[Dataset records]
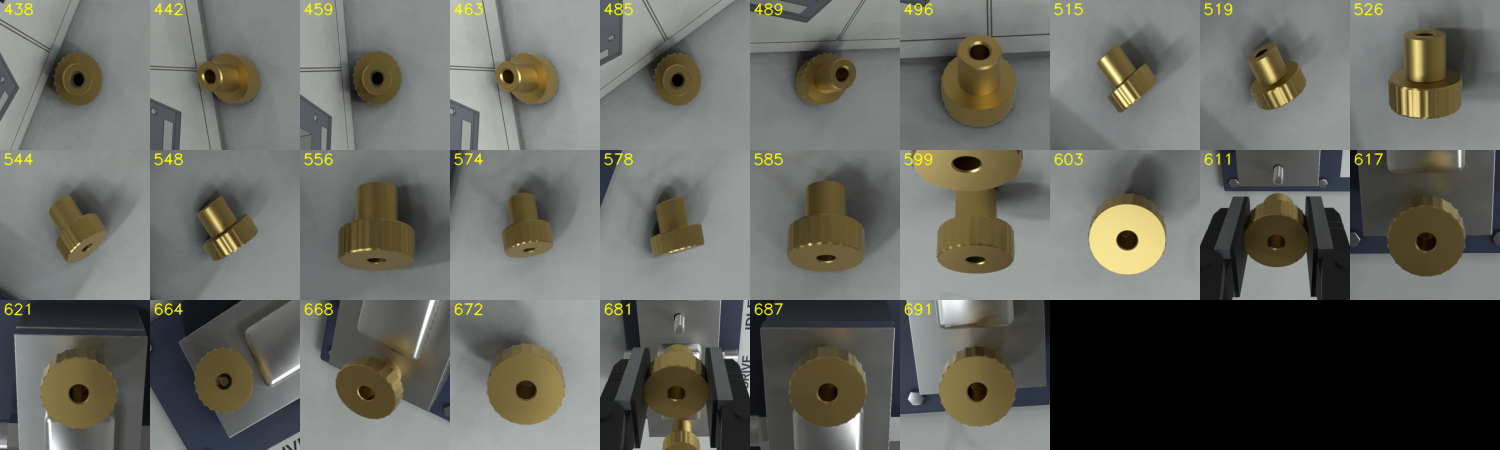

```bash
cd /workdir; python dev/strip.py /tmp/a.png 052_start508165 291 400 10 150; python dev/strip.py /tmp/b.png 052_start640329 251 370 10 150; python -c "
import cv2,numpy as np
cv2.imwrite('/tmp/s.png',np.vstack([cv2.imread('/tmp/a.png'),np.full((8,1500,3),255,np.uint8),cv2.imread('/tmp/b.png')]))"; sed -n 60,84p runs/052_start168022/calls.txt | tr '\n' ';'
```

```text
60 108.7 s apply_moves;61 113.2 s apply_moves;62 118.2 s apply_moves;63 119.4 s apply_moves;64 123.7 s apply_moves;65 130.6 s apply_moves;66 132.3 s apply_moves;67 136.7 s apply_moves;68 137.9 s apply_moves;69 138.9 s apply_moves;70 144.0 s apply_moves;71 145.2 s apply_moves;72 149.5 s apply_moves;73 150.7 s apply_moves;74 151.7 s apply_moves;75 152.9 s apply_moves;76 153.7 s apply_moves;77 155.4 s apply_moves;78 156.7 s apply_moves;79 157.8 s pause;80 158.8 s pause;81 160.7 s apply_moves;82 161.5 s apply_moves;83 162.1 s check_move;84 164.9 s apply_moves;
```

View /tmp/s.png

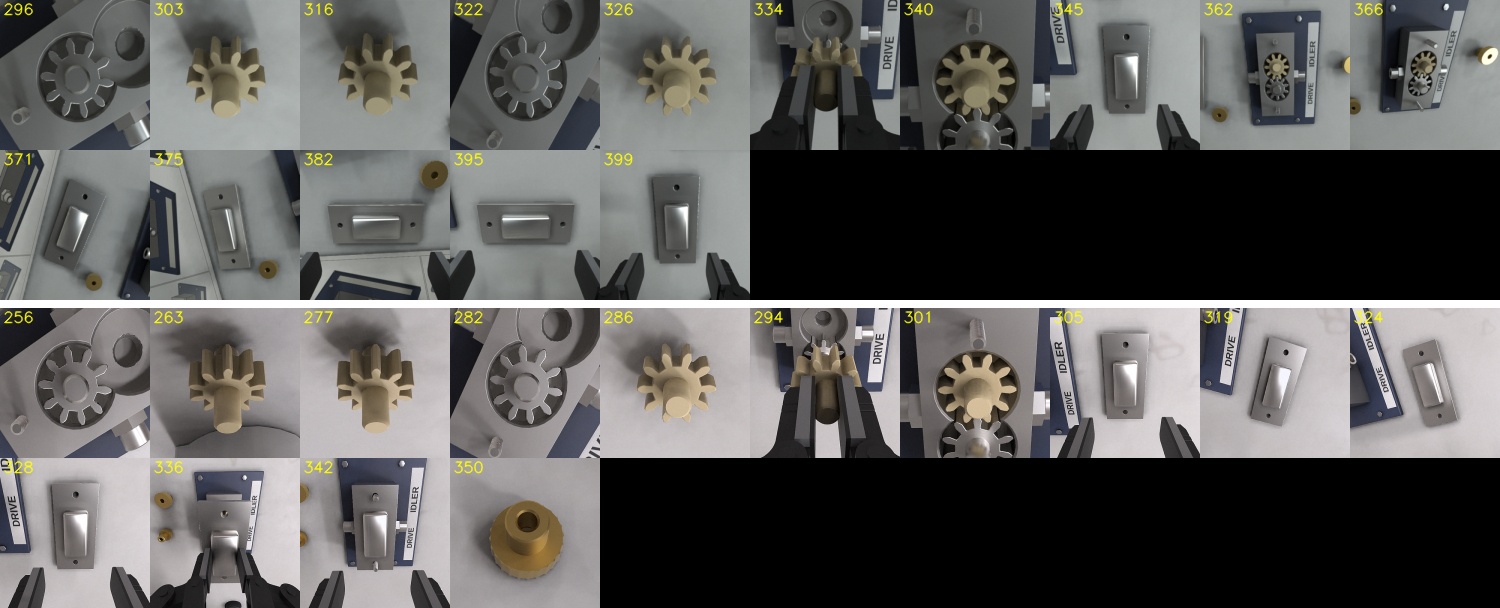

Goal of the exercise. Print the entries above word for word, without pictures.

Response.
```bash
cd /workdir; python dev/strip.py /tmp/a.png 052_start508165 291 400 10 150; python dev/strip.py /tmp/b.png 052_start640329 251 370 10 150; python -c "
import cv2,numpy as np
cv2.imwrite('/tmp/s.png',np.vstack([cv2.imread('/tmp/a.png'),np.full((8,1500,3),255,np.uint8),cv2.imread('/tmp/b.png')]))"; sed -n 60,84p runs/052_start168022/calls.txt | tr '\n' ';'
```

```text
60 108.7 s apply_moves;61 113.2 s apply_moves;62 118.2 s apply_moves;63 119.4 s apply_moves;64 123.7 s apply_moves;65 130.6 s apply_moves;66 132.3 s apply_moves;67 136.7 s apply_moves;68 137.9 s apply_moves;69 138.9 s apply_moves;70 144.0 s apply_moves;71 145.2 s apply_moves;72 149.5 s apply_moves;73 150.7 s apply_moves;74 151.7 s apply_moves;75 152.9 s apply_moves;76 153.7 s apply_moves;77 155.4 s apply_moves;78 156.7 s apply_moves;79 157.8 s pause;80 158.8 s pause;81 160.7 s apply_moves;82 161.5 s apply_moves;83 162.1 s check_move;84 164.9 s apply_moves;
```

View /tmp/s.png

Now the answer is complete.